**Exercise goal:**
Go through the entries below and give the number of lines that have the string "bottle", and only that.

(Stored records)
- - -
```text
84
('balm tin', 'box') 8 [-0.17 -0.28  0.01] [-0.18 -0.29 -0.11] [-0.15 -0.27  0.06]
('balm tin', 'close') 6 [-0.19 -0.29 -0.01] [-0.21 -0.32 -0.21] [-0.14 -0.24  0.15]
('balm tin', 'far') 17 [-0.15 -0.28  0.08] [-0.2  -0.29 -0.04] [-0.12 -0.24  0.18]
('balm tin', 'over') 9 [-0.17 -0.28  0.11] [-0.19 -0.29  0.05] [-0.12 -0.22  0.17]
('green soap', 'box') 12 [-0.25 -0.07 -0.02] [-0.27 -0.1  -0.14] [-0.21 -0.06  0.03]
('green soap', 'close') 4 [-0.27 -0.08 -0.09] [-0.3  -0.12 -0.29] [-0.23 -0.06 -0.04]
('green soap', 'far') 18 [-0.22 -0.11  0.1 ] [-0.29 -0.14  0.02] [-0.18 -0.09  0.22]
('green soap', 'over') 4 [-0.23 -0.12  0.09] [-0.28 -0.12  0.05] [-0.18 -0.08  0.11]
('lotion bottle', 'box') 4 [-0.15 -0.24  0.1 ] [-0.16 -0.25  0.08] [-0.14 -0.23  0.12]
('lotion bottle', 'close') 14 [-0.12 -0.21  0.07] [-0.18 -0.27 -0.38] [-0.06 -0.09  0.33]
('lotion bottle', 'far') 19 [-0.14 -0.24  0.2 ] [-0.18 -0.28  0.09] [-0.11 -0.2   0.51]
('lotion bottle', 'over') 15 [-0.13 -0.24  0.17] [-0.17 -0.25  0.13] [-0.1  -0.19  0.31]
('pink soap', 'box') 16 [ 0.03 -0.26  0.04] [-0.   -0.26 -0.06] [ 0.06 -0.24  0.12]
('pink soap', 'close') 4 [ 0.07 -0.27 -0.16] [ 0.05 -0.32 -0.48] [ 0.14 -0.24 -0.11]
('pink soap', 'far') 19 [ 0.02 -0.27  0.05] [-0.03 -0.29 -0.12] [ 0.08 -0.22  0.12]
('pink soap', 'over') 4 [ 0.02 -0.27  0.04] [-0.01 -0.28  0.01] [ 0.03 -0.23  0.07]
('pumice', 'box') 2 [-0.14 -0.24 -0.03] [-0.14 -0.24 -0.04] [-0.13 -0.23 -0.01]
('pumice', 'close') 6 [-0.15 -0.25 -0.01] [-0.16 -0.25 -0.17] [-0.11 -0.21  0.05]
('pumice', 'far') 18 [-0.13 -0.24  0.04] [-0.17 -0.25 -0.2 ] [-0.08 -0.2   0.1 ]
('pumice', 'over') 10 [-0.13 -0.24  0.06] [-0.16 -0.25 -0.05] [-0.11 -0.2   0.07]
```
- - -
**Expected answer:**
4